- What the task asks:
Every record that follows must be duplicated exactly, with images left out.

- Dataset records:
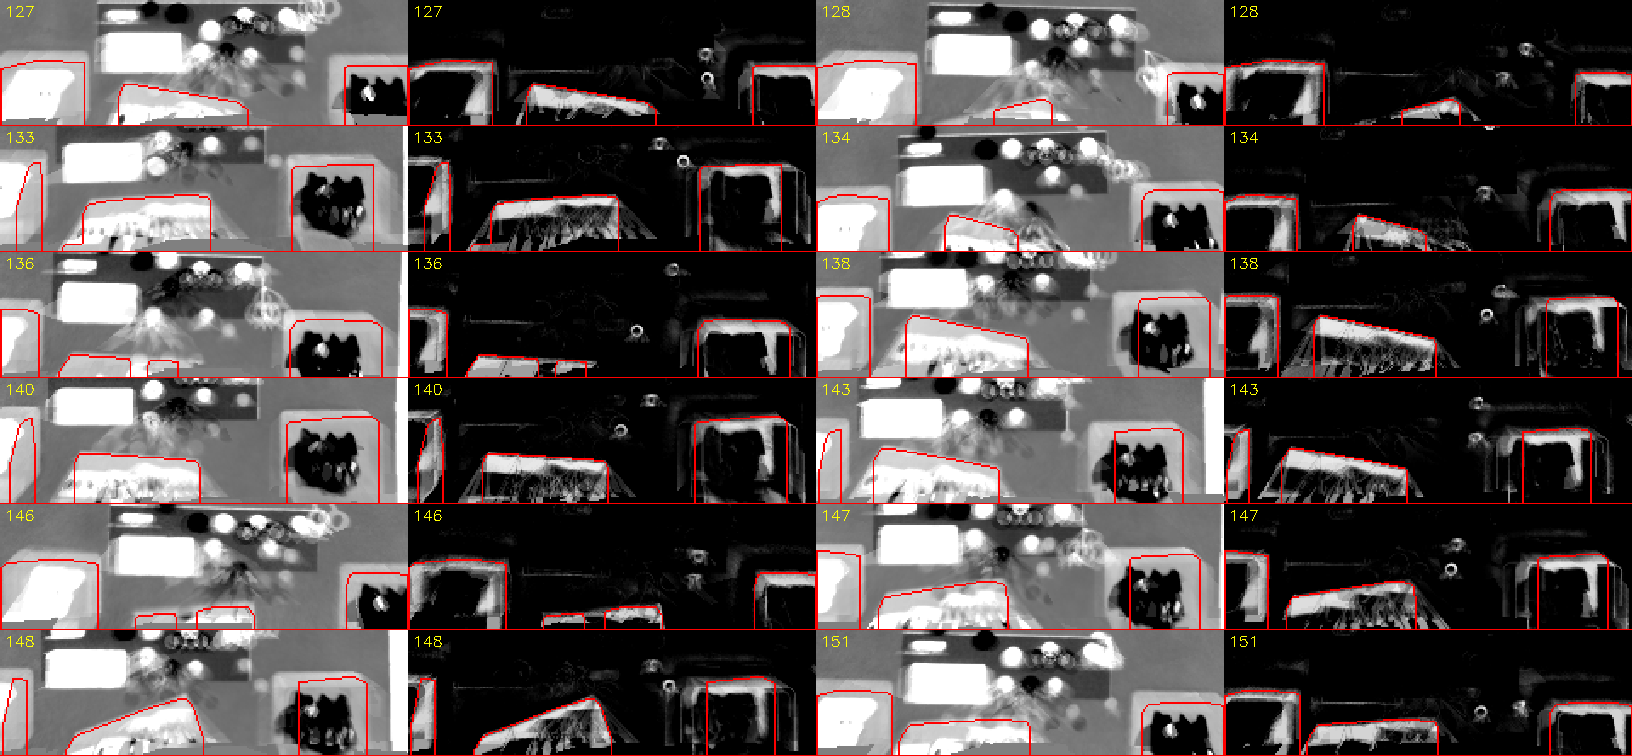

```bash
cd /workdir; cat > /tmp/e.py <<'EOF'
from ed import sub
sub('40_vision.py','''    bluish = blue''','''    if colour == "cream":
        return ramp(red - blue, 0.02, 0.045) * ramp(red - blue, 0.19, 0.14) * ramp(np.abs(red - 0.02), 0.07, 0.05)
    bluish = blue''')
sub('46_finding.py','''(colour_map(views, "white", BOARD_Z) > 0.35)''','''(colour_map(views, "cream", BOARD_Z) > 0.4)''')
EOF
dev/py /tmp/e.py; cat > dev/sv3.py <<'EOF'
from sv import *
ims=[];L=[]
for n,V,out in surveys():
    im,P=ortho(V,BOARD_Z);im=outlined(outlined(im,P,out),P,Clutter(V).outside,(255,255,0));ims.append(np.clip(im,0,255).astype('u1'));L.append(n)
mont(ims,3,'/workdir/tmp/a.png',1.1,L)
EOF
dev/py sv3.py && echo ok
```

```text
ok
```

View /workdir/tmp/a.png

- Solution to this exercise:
```bash
cd /workdir; cat > /tmp/e.py <<'EOF'
from ed import sub
sub('40_vision.py','''    bluish = blue''','''    if colour == "cream":
        return ramp(red - blue, 0.02, 0.045) * ramp(red - blue, 0.19, 0.14) * ramp(np.abs(red - 0.02), 0.07, 0.05)
    bluish = blue''')
sub('46_finding.py','''(colour_map(views, "white", BOARD_Z) > 0.35)''','''(colour_map(views, "cream", BOARD_Z) > 0.4)''')
EOF
dev/py /tmp/e.py; cat > dev/sv3.py <<'EOF'
from sv import *
ims=[];L=[]
for n,V,out in surveys():
    im,P=ortho(V,BOARD_Z);im=outlined(outlined(im,P,out),P,Clutter(V).outside,(255,255,0));ims.append(np.clip(im,0,255).astype('u1'));L.append(n)
mont(ims,3,'/workdir/tmp/a.png',1.1,L)
EOF
dev/py sv3.py && echo ok
```

```text
ok
```

View /workdir/tmp/a.png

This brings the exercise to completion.